Routine doesn’t need to mean complacency. Step-by-step protocols—clear, shared, and based on both experience and evolving science—raise safety and success rates. Senior scientists can train new hires in recognizing early signs of product degradation or improper storage. Recordkeeping, while sometimes tedious, gives crucial insights into recurring issues or patterns in unexpected outcomes. Simple strategies like routine in-house purity checks or regular feedback sessions with procurement teams strengthen confidence all around. I’ve known labs where monthly “post-mortem” discussions revealed more practical wisdom than any formal training program ever offered.

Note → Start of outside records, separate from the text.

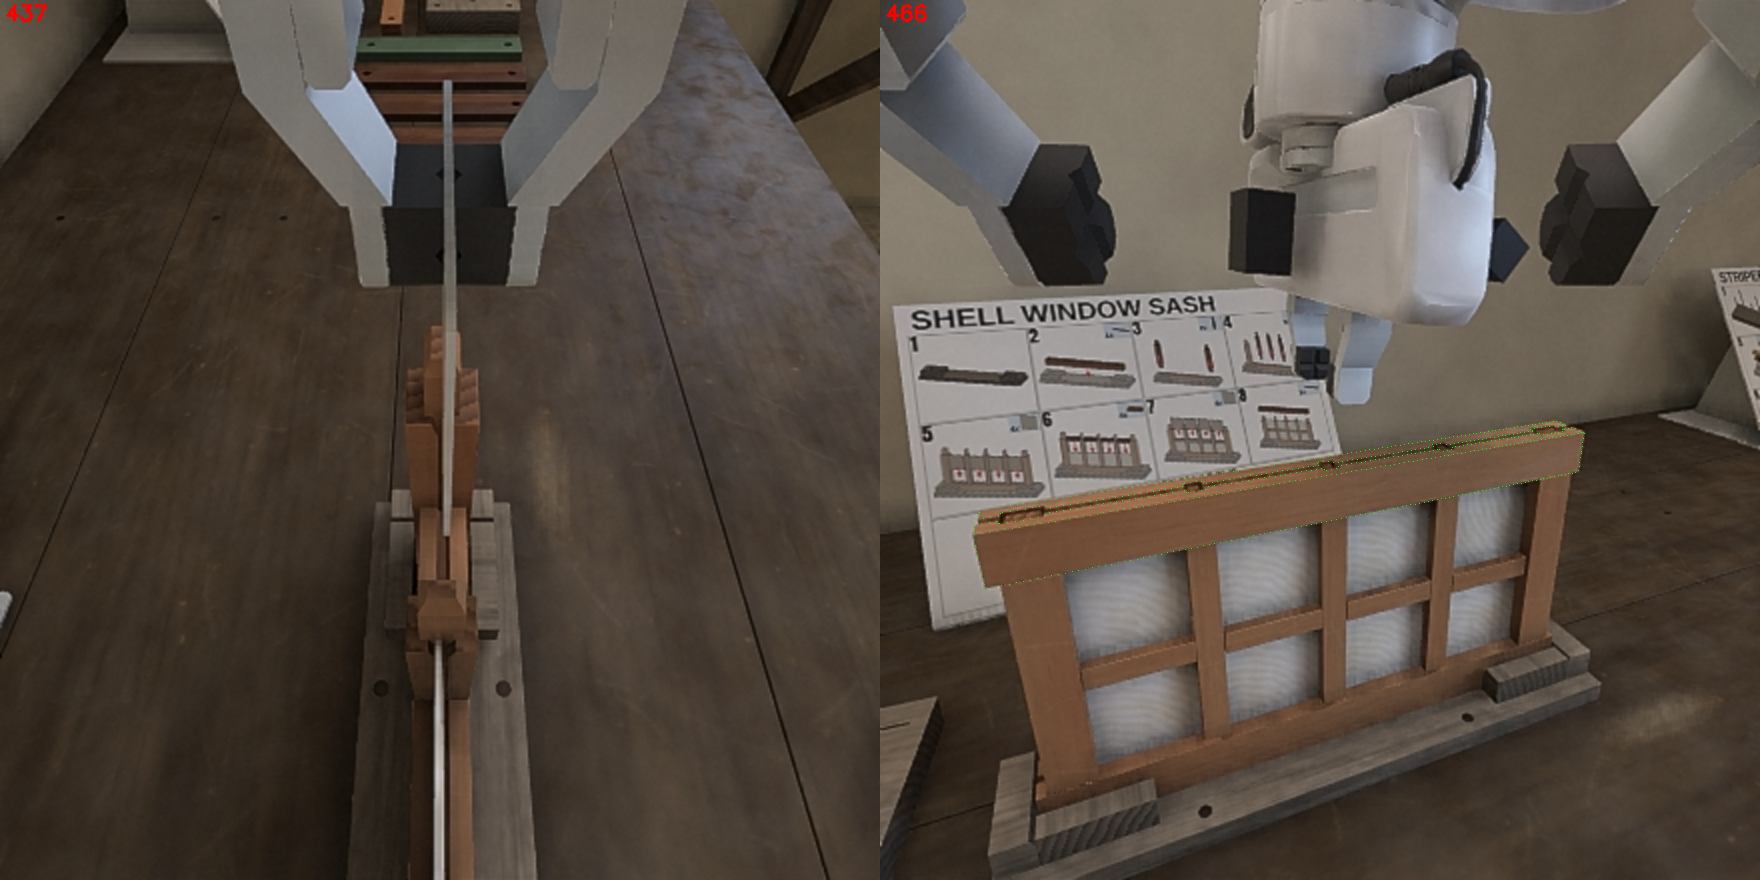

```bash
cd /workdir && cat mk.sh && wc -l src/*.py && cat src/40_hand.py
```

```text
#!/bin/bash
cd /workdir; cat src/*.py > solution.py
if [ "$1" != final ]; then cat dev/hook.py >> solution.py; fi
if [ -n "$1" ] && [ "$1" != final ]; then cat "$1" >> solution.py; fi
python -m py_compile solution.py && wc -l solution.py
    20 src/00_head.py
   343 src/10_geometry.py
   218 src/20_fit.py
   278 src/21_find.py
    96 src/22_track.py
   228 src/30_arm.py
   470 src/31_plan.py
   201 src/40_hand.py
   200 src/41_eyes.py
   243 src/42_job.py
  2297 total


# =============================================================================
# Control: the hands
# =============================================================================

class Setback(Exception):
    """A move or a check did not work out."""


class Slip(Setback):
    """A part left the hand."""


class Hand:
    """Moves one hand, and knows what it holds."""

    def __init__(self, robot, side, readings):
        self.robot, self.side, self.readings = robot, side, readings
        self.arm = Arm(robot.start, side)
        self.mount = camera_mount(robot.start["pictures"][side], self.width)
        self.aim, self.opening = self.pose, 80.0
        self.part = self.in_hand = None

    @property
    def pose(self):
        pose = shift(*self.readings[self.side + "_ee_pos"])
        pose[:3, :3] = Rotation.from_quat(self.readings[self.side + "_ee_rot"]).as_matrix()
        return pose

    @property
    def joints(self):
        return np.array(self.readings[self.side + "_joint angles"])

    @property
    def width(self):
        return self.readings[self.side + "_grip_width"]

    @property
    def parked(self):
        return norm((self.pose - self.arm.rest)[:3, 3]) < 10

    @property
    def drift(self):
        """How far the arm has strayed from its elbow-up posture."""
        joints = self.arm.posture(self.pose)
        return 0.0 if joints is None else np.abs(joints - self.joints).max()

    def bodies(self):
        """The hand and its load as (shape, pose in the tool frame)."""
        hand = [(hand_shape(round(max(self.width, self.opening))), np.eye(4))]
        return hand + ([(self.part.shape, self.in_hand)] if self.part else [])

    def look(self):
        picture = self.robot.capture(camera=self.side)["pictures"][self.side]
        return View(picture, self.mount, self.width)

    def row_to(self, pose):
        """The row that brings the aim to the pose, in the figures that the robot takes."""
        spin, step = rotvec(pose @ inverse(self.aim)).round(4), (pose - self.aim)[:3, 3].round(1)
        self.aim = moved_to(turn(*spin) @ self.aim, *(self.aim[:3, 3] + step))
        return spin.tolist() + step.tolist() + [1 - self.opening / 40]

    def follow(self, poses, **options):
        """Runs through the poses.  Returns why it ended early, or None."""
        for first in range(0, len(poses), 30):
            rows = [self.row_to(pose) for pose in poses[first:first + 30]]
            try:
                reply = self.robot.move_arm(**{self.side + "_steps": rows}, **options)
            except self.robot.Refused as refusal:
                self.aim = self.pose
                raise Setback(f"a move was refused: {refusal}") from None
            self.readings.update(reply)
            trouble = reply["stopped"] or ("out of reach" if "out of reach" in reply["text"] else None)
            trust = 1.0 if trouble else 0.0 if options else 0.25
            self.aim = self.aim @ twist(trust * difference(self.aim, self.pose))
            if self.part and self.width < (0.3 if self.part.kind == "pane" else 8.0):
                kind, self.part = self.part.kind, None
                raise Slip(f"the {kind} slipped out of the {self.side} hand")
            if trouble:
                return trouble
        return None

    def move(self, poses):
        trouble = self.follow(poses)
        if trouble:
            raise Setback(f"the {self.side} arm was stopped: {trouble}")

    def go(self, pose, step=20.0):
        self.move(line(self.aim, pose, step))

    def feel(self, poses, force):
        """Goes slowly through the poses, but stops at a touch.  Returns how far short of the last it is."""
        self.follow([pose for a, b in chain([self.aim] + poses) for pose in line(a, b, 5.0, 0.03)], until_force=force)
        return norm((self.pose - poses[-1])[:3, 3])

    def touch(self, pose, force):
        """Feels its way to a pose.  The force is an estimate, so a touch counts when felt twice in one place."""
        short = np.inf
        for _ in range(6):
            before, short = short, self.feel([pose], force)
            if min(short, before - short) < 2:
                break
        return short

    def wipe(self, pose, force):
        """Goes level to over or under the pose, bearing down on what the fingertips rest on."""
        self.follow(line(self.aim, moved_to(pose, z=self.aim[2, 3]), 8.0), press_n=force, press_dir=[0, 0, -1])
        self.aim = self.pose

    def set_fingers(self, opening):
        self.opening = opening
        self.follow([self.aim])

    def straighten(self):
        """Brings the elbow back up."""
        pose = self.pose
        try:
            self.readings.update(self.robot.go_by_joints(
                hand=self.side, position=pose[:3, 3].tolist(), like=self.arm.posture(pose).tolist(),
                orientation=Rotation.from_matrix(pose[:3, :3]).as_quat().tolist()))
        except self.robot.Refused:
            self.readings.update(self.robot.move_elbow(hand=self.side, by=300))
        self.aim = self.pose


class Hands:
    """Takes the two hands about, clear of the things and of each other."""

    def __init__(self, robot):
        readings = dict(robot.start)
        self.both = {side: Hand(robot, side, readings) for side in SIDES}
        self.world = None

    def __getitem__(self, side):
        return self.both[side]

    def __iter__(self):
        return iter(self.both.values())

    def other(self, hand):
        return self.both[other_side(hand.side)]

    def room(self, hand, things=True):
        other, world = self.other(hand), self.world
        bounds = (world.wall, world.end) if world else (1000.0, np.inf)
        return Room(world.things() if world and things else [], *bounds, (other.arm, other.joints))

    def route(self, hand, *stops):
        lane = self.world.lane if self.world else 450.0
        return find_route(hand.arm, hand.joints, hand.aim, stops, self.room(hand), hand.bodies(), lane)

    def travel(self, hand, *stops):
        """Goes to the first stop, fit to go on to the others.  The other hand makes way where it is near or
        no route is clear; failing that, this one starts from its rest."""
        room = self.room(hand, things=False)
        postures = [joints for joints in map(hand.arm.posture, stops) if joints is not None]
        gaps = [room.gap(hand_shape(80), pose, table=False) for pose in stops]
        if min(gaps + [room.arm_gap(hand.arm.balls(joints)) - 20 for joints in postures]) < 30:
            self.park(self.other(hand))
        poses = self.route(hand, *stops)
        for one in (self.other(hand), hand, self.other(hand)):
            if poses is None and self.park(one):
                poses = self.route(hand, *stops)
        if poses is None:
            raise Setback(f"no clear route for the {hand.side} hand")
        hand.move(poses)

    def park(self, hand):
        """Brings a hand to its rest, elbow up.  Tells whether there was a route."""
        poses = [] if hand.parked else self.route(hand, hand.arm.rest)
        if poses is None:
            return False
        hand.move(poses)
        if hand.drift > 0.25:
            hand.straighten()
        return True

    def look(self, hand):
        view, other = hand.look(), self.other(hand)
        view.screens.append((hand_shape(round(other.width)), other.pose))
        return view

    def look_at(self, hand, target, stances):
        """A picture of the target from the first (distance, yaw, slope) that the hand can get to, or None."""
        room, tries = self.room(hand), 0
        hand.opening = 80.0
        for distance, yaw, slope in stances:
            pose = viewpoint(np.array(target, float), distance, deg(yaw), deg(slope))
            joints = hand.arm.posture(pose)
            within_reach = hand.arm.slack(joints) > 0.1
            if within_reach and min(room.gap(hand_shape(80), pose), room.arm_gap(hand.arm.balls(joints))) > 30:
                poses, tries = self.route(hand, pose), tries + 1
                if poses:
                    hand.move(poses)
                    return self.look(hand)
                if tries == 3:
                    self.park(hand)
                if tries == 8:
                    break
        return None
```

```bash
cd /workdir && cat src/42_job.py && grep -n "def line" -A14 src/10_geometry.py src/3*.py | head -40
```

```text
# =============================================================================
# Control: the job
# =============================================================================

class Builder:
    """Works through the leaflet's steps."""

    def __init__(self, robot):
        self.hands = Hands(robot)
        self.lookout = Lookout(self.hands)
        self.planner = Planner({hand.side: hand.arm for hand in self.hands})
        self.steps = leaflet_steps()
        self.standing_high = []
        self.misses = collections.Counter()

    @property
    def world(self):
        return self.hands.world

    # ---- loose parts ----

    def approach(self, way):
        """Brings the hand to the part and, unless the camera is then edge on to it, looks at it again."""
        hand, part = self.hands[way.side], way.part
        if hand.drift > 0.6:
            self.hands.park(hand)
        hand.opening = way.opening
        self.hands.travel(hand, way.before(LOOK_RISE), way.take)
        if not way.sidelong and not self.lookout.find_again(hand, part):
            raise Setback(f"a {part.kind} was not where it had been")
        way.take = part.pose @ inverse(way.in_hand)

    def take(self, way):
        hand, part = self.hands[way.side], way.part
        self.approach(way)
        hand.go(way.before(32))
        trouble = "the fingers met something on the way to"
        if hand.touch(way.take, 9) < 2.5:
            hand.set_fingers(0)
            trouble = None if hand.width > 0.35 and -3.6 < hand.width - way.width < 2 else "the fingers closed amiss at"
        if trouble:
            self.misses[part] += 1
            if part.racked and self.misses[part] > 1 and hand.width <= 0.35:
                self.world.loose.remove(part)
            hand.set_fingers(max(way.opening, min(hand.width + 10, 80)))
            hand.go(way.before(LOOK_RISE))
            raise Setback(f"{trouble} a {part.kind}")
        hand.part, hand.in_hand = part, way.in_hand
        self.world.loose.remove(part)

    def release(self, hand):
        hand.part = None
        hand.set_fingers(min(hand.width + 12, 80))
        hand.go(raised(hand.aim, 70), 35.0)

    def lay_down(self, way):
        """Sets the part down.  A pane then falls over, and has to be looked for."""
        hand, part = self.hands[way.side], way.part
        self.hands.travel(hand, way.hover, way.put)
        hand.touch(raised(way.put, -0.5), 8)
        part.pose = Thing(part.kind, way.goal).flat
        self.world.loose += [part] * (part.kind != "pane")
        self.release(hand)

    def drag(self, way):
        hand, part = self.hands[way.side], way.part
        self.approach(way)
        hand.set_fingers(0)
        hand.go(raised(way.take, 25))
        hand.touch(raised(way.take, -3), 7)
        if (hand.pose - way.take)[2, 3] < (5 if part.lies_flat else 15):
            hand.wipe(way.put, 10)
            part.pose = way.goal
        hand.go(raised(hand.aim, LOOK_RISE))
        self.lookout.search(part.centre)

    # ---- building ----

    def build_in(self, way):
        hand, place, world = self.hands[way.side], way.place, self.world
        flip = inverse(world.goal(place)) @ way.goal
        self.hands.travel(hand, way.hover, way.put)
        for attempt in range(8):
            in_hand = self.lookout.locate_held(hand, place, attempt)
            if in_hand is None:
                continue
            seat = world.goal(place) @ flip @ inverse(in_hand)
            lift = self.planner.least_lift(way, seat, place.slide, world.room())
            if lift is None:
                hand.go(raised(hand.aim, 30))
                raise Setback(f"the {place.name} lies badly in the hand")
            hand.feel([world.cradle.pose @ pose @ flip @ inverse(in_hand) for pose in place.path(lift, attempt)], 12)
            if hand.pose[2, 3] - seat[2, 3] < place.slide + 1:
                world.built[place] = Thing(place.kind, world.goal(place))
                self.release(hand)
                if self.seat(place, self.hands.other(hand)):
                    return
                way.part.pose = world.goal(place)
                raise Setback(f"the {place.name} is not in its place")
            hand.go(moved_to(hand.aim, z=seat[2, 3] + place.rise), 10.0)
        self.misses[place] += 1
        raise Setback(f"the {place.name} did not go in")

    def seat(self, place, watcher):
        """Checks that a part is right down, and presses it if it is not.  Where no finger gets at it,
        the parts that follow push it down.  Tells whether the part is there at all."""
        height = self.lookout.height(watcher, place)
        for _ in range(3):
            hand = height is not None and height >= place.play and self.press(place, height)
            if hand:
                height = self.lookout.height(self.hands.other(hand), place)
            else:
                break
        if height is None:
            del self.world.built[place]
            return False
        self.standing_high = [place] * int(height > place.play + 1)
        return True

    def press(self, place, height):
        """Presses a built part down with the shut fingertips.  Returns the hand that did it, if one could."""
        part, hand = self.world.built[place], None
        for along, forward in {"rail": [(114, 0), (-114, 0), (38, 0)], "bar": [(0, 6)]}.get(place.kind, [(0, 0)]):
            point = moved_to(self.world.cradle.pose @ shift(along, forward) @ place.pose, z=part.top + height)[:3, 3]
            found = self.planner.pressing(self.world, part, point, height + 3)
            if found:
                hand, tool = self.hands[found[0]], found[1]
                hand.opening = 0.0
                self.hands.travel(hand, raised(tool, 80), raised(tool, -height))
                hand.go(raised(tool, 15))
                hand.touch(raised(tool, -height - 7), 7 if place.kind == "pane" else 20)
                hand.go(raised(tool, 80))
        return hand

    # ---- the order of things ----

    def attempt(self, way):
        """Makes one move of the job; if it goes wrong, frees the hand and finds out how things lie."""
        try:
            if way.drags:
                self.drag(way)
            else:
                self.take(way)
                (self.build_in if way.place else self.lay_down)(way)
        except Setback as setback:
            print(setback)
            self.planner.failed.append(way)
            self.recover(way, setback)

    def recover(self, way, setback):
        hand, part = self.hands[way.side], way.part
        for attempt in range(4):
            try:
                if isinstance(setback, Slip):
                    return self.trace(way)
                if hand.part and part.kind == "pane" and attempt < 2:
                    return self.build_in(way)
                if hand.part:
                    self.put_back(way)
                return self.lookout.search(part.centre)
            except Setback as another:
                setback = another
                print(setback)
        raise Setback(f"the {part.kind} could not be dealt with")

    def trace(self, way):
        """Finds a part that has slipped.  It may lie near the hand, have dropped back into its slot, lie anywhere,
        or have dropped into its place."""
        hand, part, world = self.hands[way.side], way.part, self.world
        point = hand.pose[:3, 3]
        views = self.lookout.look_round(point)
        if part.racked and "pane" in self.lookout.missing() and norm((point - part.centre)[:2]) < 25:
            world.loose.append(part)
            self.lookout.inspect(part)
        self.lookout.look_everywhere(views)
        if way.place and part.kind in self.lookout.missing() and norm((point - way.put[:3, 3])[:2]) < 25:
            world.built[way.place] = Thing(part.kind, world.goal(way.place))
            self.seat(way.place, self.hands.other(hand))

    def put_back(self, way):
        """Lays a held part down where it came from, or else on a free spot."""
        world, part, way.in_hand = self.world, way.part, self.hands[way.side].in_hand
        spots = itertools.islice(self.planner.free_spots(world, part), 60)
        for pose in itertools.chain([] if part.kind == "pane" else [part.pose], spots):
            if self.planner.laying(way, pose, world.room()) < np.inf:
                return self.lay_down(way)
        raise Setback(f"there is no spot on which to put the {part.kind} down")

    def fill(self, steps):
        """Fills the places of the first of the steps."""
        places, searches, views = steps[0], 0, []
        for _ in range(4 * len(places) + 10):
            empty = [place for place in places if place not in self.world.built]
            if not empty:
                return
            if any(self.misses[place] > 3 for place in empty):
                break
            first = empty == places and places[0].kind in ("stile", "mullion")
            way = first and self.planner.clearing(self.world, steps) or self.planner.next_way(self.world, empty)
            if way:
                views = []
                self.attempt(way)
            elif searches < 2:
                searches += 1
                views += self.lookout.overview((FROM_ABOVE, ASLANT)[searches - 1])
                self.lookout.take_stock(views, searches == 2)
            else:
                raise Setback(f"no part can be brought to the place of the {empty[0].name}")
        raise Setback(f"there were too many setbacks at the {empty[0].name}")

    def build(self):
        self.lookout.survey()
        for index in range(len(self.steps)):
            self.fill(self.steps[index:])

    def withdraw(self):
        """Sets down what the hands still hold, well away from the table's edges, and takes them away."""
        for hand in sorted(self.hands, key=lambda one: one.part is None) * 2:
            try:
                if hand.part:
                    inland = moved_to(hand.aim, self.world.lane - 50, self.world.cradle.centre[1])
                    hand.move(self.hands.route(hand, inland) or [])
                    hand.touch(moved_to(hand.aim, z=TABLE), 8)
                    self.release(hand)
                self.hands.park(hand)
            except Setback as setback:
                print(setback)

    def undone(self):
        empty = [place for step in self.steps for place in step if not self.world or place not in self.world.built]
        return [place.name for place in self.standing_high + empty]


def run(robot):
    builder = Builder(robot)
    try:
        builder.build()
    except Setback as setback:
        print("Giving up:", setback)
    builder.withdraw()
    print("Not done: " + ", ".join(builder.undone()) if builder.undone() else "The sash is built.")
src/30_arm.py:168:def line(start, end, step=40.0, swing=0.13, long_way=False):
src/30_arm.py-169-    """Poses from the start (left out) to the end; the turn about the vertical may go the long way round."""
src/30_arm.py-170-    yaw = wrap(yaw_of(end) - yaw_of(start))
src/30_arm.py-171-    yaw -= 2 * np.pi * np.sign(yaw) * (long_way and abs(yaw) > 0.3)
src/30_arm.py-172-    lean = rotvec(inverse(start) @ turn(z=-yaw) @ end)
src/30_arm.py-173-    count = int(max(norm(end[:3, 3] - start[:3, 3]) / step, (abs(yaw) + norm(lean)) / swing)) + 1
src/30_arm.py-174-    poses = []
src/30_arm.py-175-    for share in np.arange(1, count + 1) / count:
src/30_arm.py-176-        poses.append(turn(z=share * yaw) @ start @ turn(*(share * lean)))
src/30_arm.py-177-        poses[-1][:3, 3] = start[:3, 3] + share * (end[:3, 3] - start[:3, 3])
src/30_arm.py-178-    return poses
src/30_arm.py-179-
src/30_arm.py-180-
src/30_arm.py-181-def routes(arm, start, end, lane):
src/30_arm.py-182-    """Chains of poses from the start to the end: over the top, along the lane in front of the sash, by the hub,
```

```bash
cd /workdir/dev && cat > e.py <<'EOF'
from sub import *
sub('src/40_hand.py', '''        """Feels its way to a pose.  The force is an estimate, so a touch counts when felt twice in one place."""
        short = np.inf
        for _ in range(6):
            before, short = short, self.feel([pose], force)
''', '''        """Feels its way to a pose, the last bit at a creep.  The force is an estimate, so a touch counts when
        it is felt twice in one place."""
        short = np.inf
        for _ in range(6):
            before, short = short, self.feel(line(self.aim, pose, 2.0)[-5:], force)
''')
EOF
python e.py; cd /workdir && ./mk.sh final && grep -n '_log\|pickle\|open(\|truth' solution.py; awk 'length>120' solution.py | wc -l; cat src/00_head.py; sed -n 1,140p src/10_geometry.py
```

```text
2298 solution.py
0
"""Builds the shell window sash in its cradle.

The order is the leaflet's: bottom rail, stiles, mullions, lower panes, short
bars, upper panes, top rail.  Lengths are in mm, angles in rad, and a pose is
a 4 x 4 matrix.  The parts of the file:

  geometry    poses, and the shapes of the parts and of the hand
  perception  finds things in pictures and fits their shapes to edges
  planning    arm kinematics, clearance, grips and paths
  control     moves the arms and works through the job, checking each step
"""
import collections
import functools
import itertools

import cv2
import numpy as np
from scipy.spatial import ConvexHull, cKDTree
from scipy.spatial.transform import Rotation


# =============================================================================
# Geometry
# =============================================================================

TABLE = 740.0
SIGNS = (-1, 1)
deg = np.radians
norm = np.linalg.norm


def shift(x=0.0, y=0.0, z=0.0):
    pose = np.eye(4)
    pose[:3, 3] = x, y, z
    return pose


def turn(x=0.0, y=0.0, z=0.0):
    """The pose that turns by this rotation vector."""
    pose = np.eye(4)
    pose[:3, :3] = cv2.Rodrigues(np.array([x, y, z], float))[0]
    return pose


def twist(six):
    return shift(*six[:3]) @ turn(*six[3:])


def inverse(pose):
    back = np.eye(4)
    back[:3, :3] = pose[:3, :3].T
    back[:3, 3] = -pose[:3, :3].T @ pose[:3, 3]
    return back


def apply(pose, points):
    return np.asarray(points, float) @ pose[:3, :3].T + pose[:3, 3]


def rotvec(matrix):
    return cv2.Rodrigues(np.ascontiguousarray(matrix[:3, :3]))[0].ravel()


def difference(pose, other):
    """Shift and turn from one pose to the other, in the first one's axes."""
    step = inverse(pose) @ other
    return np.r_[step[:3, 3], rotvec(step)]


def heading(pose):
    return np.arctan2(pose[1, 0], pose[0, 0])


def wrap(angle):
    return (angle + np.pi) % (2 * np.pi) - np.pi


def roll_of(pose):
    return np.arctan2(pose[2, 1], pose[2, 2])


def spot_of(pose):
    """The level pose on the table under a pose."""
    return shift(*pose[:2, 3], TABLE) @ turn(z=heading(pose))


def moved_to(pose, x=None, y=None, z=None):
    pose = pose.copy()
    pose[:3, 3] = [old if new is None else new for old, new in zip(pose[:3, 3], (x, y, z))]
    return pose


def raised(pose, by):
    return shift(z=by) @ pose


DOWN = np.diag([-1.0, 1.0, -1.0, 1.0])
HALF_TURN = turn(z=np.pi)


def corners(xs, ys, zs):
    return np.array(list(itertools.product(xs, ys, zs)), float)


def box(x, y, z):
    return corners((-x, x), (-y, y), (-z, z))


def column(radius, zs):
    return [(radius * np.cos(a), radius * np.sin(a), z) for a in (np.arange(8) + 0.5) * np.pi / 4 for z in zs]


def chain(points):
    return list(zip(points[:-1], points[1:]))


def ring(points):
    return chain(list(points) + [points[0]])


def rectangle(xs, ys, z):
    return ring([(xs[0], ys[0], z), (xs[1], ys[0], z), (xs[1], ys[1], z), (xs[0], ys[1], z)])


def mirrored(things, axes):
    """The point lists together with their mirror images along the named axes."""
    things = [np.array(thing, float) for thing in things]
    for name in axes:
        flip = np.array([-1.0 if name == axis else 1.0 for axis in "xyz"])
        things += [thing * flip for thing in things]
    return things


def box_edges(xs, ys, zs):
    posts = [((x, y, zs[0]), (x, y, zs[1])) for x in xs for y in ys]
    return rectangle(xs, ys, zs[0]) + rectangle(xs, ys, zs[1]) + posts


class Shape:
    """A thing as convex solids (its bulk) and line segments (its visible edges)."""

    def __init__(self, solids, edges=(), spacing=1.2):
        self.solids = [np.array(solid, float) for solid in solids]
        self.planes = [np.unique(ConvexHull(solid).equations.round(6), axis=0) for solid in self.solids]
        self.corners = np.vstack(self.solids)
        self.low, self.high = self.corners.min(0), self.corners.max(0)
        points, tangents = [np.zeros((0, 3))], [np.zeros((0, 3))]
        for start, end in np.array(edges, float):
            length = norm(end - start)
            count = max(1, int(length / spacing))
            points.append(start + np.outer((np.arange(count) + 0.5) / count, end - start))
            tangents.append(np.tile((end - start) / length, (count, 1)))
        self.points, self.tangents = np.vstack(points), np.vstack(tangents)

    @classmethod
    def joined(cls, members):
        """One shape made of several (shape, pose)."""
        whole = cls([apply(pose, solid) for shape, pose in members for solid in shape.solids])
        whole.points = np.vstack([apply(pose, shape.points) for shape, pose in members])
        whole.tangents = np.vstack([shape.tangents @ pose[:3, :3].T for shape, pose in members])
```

2,4-Dihydroxy-3-nitropyridine stands out from the sea of specialty chemicals for its precise structure and flexible reactivity, supporting research across fields from drug design to advanced materials. Deciding to use it, or any related compound, means balancing cost, data reliability, ease of use, and safety. Product consistency, environmental responsibility, and hands-on experience keep projects moving and enhance outcomes for everyone involved. Through knowledge sharing and careful workflow design, labs can get the most from their investment, advancing science while staying true to ethical and practical fundamentals. Experience at the bench and in management confirms: a thoughtful approach to specialty chemicals pays dividends every day.